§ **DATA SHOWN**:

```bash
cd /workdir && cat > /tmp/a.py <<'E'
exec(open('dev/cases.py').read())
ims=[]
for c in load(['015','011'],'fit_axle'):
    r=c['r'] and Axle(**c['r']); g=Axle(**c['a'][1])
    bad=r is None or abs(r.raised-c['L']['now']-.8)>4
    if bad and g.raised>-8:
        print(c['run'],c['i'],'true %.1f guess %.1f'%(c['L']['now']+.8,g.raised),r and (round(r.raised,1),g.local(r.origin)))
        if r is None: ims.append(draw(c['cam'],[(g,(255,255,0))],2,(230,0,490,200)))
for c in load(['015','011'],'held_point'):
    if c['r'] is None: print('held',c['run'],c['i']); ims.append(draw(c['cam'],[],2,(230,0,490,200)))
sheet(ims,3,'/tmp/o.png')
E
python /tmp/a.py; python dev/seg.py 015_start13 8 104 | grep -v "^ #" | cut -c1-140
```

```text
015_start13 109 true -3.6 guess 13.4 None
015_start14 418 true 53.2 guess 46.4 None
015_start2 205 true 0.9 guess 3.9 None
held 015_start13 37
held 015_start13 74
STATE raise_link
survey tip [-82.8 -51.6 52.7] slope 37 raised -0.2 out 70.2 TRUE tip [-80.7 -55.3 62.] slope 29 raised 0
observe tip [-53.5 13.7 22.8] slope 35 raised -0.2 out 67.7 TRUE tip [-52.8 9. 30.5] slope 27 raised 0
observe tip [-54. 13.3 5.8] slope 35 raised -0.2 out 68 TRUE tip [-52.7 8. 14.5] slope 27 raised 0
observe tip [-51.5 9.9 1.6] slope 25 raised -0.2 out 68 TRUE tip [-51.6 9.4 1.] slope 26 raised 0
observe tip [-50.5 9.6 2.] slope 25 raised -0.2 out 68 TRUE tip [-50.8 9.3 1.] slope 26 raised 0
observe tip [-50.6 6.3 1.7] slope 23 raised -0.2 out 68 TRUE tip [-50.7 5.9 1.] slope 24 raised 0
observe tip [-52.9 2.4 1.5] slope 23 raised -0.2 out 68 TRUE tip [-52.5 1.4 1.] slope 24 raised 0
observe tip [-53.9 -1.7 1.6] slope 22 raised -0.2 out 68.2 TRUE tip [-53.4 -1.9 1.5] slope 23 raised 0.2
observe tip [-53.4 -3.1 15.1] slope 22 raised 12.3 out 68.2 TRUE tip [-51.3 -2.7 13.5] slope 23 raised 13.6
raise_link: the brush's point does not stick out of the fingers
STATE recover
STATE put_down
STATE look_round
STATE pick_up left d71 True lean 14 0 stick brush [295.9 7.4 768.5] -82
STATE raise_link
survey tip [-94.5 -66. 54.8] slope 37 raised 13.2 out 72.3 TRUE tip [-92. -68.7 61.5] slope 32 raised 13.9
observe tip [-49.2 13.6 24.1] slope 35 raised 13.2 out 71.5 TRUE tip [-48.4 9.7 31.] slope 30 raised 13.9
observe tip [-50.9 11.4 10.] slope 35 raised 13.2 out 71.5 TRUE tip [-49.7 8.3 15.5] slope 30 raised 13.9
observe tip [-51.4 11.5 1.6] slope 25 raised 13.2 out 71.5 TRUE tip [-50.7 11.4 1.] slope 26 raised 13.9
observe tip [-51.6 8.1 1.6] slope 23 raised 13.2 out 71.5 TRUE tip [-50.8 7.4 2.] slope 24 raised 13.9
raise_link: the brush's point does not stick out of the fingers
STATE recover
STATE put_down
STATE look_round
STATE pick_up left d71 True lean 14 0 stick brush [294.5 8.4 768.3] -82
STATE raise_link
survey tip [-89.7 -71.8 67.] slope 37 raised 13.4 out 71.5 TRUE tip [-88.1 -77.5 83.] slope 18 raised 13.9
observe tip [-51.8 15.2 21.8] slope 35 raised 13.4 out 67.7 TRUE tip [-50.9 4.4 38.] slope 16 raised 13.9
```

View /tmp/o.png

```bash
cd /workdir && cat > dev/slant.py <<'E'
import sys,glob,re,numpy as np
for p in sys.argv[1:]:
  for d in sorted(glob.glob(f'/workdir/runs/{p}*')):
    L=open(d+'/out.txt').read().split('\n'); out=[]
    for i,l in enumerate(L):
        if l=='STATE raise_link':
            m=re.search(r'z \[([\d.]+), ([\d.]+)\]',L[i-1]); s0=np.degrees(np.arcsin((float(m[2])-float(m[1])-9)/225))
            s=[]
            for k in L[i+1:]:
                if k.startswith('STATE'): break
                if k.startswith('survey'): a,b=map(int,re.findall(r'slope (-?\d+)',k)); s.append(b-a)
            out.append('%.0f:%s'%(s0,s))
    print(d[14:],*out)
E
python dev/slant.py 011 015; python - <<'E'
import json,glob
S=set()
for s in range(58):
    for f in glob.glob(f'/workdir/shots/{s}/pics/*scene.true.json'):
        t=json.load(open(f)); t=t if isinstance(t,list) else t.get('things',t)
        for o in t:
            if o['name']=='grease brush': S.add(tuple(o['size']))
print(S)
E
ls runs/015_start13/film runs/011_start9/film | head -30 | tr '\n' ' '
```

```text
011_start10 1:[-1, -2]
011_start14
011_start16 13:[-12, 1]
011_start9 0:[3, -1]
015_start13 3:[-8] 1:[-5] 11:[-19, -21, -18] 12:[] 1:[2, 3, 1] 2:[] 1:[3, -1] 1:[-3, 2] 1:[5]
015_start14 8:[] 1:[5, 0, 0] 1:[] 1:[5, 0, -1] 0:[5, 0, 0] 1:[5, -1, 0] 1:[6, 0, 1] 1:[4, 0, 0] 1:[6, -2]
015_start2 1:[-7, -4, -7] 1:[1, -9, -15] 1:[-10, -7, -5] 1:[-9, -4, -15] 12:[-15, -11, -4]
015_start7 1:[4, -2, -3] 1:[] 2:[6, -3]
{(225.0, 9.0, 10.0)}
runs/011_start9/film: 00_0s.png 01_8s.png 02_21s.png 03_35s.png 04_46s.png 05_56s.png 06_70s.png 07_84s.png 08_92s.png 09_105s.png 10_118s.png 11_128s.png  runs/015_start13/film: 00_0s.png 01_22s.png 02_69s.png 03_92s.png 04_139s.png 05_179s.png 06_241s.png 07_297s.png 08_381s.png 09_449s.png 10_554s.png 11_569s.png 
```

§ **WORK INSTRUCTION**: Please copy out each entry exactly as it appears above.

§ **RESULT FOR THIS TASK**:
```bash
cd /workdir && cat > /tmp/a.py <<'E'
exec(open('dev/cases.py').read())
ims=[]
for c in load(['015','011'],'fit_axle'):
    r=c['r'] and Axle(**c['r']); g=Axle(**c['a'][1])
    bad=r is None or abs(r.raised-c['L']['now']-.8)>4
    if bad and g.raised>-8:
        print(c['run'],c['i'],'true %.1f guess %.1f'%(c['L']['now']+.8,g.raised),r and (round(r.raised,1),g.local(r.origin)))
        if r is None: ims.append(draw(c['cam'],[(g,(255,255,0))],2,(230,0,490,200)))
for c in load(['015','011'],'held_point'):
    if c['r'] is None: print('held',c['run'],c['i']); ims.append(draw(c['cam'],[],2,(230,0,490,200)))
sheet(ims,3,'/tmp/o.png')
E
python /tmp/a.py; python dev/seg.py 015_start13 8 104 | grep -v "^ #" | cut -c1-140
```

```text
015_start13 109 true -3.6 guess 13.4 None
015_start14 418 true 53.2 guess 46.4 None
015_start2 205 true 0.9 guess 3.9 None
held 015_start13 37
held 015_start13 74
STATE raise_link
survey tip [-82.8 -51.6 52.7] slope 37 raised -0.2 out 70.2 TRUE tip [-80.7 -55.3 62.] slope 29 raised 0
observe tip [-53.5 13.7 22.8] slope 35 raised -0.2 out 67.7 TRUE tip [-52.8 9. 30.5] slope 27 raised 0
observe tip [-54. 13.3 5.8] slope 35 raised -0.2 out 68 TRUE tip [-52.7 8. 14.5] slope 27 raised 0
observe tip [-51.5 9.9 1.6] slope 25 raised -0.2 out 68 TRUE tip [-51.6 9.4 1.] slope 26 raised 0
observe tip [-50.5 9.6 2.] slope 25 raised -0.2 out 68 TRUE tip [-50.8 9.3 1.] slope 26 raised 0
observe tip [-50.6 6.3 1.7] slope 23 raised -0.2 out 68 TRUE tip [-50.7 5.9 1.] slope 24 raised 0
observe tip [-52.9 2.4 1.5] slope 23 raised -0.2 out 68 TRUE tip [-52.5 1.4 1.] slope 24 raised 0
observe tip [-53.9 -1.7 1.6] slope 22 raised -0.2 out 68.2 TRUE tip [-53.4 -1.9 1.5] slope 23 raised 0.2
observe tip [-53.4 -3.1 15.1] slope 22 raised 12.3 out 68.2 TRUE tip [-51.3 -2.7 13.5] slope 23 raised 13.6
raise_link: the brush's point does not stick out of the fingers
STATE recover
STATE put_down
STATE look_round
STATE pick_up left d71 True lean 14 0 stick brush [295.9 7.4 768.5] -82
STATE raise_link
survey tip [-94.5 -66. 54.8] slope 37 raised 13.2 out 72.3 TRUE tip [-92. -68.7 61.5] slope 32 raised 13.9
observe tip [-49.2 13.6 24.1] slope 35 raised 13.2 out 71.5 TRUE tip [-48.4 9.7 31.] slope 30 raised 13.9
observe tip [-50.9 11.4 10.] slope 35 raised 13.2 out 71.5 TRUE tip [-49.7 8.3 15.5] slope 30 raised 13.9
observe tip [-51.4 11.5 1.6] slope 25 raised 13.2 out 71.5 TRUE tip [-50.7 11.4 1.] slope 26 raised 13.9
observe tip [-51.6 8.1 1.6] slope 23 raised 13.2 out 71.5 TRUE tip [-50.8 7.4 2.] slope 24 raised 13.9
raise_link: the brush's point does not stick out of the fingers
STATE recover
STATE put_down
STATE look_round
STATE pick_up left d71 True lean 14 0 stick brush [294.5 8.4 768.3] -82
STATE raise_link
survey tip [-89.7 -71.8 67.] slope 37 raised 13.4 out 71.5 TRUE tip [-88.1 -77.5 83.] slope 18 raised 13.9
observe tip [-51.8 15.2 21.8] slope 35 raised 13.4 out 67.7 TRUE tip [-50.9 4.4 38.] slope 16 raised 13.9
```

View /tmp/o.png

```bash
cd /workdir && cat > dev/slant.py <<'E'
import sys,glob,re,numpy as np
for p in sys.argv[1:]:
  for d in sorted(glob.glob(f'/workdir/runs/{p}*')):
    L=open(d+'/out.txt').read().split('\n'); out=[]
    for i,l in enumerate(L):
        if l=='STATE raise_link':
            m=re.search(r'z \[([\d.]+), ([\d.]+)\]',L[i-1]); s0=np.degrees(np.arcsin((float(m[2])-float(m[1])-9)/225))
            s=[]
            for k in L[i+1:]:
                if k.startswith('STATE'): break
                if k.startswith('survey'): a,b=map(int,re.findall(r'slope (-?\d+)',k)); s.append(b-a)
            out.append('%.0f:%s'%(s0,s))
    print(d[14:],*out)
E
python dev/slant.py 011 015; python - <<'E'
import json,glob
S=set()
for s in range(58):
    for f in glob.glob(f'/workdir/shots/{s}/pics/*scene.true.json'):
        t=json.load(open(f)); t=t if isinstance(t,list) else t.get('things',t)
        for o in t:
            if o['name']=='grease brush': S.add(tuple(o['size']))
print(S)
E
ls runs/015_start13/film runs/011_start9/film | head -30 | tr '\n' ' '
```

```text
011_start10 1:[-1, -2]
011_start14
011_start16 13:[-12, 1]
011_start9 0:[3, -1]
015_start13 3:[-8] 1:[-5] 11:[-19, -21, -18] 12:[] 1:[2, 3, 1] 2:[] 1:[3, -1] 1:[-3, 2] 1:[5]
015_start14 8:[] 1:[5, 0, 0] 1:[] 1:[5, 0, -1] 0:[5, 0, 0] 1:[5, -1, 0] 1:[6, 0, 1] 1:[4, 0, 0] 1:[6, -2]
015_start2 1:[-7, -4, -7] 1:[1, -9, -15] 1:[-10, -7, -5] 1:[-9, -4, -15] 12:[-15, -11, -4]
015_start7 1:[4, -2, -3] 1:[] 2:[6, -3]
{(225.0, 9.0, 10.0)}
runs/011_start9/film: 00_0s.png 01_8s.png 02_21s.png 03_35s.png 04_46s.png 05_56s.png 06_70s.png 07_84s.png 08_92s.png 09_105s.png 10_118s.png 11_128s.png  runs/015_start13/film: 00_0s.png 01_22s.png 02_69s.png 03_92s.png 04_139s.png 05_179s.png 06_241s.png 07_297s.png 08_381s.png 09_449s.png 10_554s.png 11_569s.png 
```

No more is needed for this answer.